The United States is walking away from the World Health Organization for the second time. President Donald Trump signed Executive Order 14155 on January 20, 2025, ordering a full withdrawal. The move strips the WHO of its largest single donor and pulls American scientists and disease trackers out of the global health agency.
The order is titled “Withdrawing the United States from the World Health Organization.” It is not a suspension of dues or a renegotiation. It is an exit.
The WHO is a specialized United Nations agency. It runs the world’s disease surveillance networks, coordinates outbreak responses, sets vaccine standards, and manages the global polio eradication campaign. The United States has been a member since the organization was founded. American officials have helped write its rules, fund its programs, and staff its initiatives.
That ends now.
The Trump administration has long argued the WHO is ineffective. The report on the order states the administration sees the organization as inefficient. The White House wants to reassert American sovereignty in international affairs. Withdrawing from the WHO is the mechanism for that.

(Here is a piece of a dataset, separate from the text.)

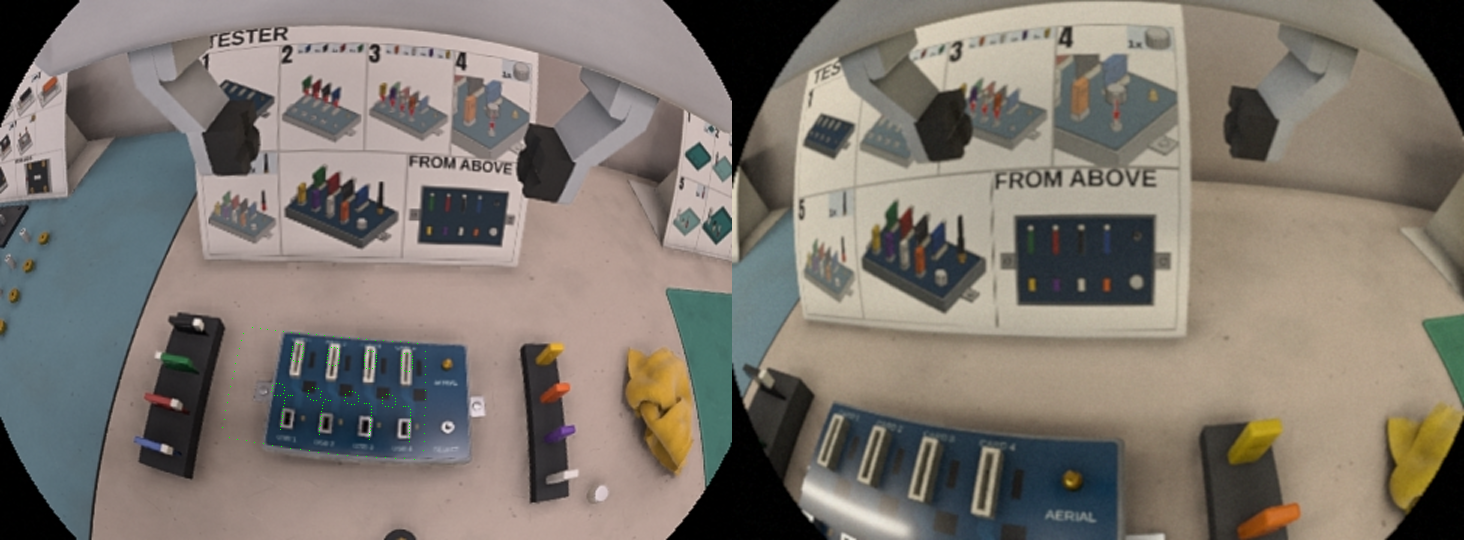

There is real risk here. The WHO runs the global disease surveillance systems that catch outbreaks before they cross borders. The United States has been a major contributor to those systems. American labs share flu strains through WHO networks. American epidemiologists help track measles, Ebola, and emerging pathogens in places where the U.S. has no bilateral presence. That information flows both ways. When a new virus appears in a remote village, the WHO is often the first to know. The U.S. has relied on that early warning.
Without American membership, that access is not guaranteed. The order does not create a replacement system. The Trump administration has proposed alternative arrangements for global health, but the report provides no details on what those arrangements look like or how they would function.
The financial hit is enormous. The United States is the WHO’s largest donor. No other country pays as much. A withdrawal means a gap in the agency’s budget that other member states cannot easily fill. Programs that depend on American money — polio eradication, maternal health campaigns, emergency response teams — will face cuts or collapse.
This is the second time the U.S. has ordered a withdrawal from the WHO. The first attempt, also under Trump, was reversed by the Biden administration before it took full effect. The current order is signed. It is in force. There is no indication of a reversal.
The implications for American global health initiatives are direct. The WHO has played a critical role in supporting disease surveillance. The U.S. has been a major contributor to those efforts. The order severs that connection. American researchers will lose access to WHO data platforms. American companies that manufacture WHO-prequalified vaccines and medicines may face new barriers in international markets. American diplomats will no longer sit at the table when global health rules are written.
The WHO will continue to exist. It will continue to coordinate responses to outbreaks. But it will do so without the participation of the country that helped build it. The United States will go its own way. What that way looks like is not yet clear. What is clear is that the old arrangement is over.